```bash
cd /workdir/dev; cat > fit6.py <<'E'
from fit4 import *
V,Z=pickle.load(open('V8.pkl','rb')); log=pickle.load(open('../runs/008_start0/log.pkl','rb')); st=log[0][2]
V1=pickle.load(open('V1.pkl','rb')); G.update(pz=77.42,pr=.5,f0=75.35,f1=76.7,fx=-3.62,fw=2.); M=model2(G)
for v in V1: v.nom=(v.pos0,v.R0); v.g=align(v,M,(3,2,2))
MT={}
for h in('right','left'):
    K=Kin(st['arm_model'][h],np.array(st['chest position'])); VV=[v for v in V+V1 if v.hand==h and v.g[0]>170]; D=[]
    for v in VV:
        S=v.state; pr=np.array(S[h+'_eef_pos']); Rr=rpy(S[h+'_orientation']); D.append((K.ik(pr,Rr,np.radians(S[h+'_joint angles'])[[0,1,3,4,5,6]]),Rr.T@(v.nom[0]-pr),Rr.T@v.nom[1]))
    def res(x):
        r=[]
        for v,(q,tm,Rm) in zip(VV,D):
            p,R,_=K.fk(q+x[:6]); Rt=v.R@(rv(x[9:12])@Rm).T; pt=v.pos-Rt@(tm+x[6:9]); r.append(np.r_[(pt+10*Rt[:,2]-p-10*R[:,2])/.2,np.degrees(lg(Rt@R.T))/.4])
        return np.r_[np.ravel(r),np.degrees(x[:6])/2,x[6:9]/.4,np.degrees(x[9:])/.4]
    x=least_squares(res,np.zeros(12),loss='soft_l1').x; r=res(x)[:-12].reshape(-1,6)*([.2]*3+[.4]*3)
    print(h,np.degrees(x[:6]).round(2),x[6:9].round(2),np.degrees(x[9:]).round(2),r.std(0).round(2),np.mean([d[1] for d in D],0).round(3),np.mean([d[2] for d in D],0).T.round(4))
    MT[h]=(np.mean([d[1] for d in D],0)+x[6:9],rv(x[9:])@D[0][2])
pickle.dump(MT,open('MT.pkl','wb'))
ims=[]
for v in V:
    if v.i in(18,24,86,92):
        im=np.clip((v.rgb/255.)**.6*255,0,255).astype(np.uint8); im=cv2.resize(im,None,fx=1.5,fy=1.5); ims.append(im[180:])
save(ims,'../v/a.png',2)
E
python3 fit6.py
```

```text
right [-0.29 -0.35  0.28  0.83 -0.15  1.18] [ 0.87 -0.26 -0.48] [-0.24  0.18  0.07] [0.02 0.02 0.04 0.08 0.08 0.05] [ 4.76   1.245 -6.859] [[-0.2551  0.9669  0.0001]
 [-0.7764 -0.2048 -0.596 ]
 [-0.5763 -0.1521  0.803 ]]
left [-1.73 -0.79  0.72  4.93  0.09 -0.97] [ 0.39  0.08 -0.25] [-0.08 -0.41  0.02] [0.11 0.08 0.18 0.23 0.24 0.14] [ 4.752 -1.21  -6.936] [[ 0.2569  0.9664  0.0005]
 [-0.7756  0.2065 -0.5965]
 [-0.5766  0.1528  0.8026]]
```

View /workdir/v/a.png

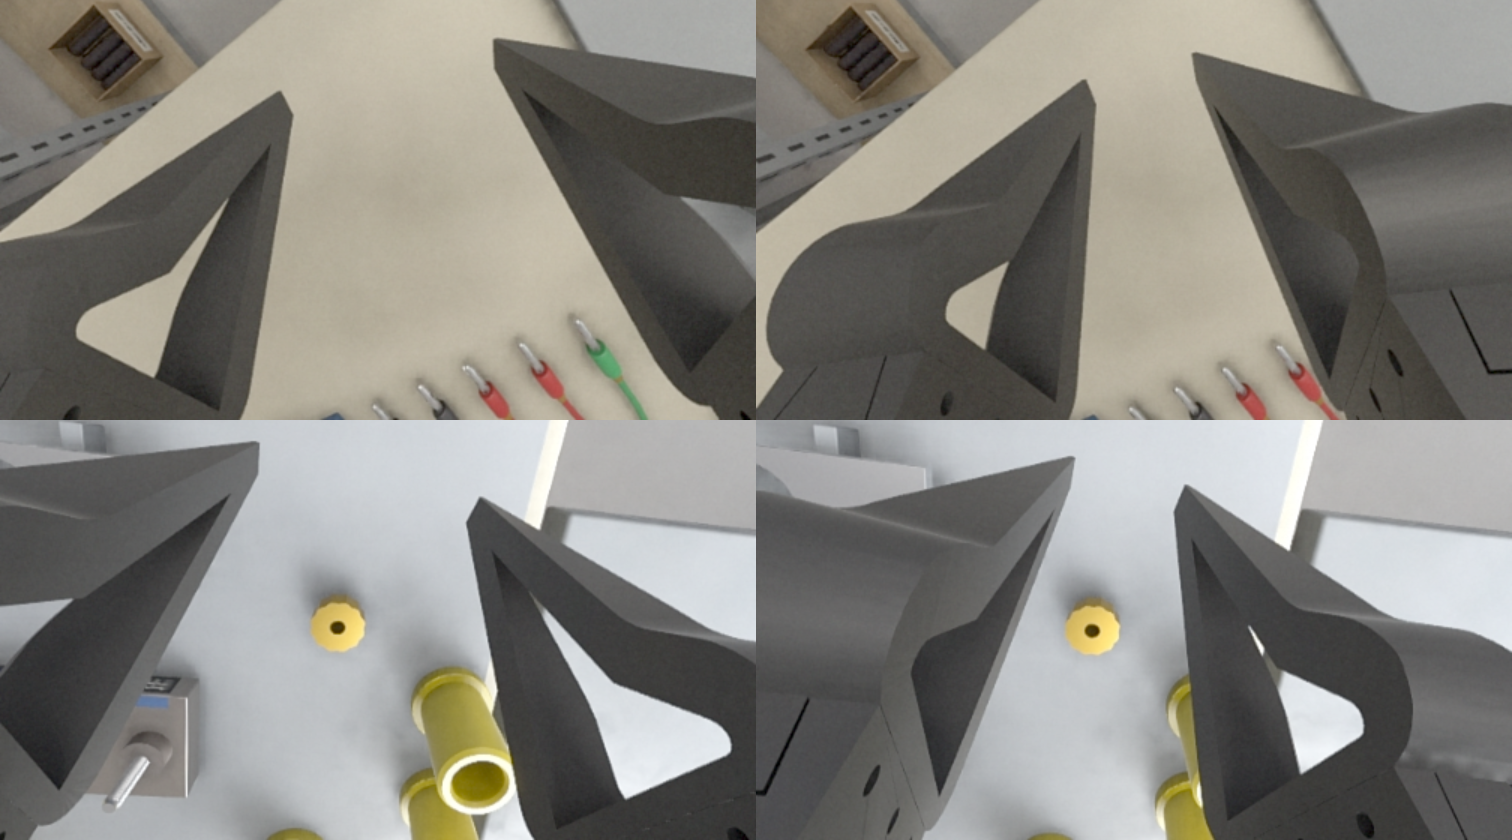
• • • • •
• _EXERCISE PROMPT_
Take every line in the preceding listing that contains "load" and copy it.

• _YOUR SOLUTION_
V,Z=pickle.load(open('V8.pkl','rb')); log=pickle.load(open('../runs/008_start0/log.pkl','rb')); st=log[0][2]
V1=pickle.load(open('V1.pkl','rb')); G.update(pz=77.42,pr=.5,f0=75.35,f1=76.7,fx=-3.62,fw=2.); M=model2(G)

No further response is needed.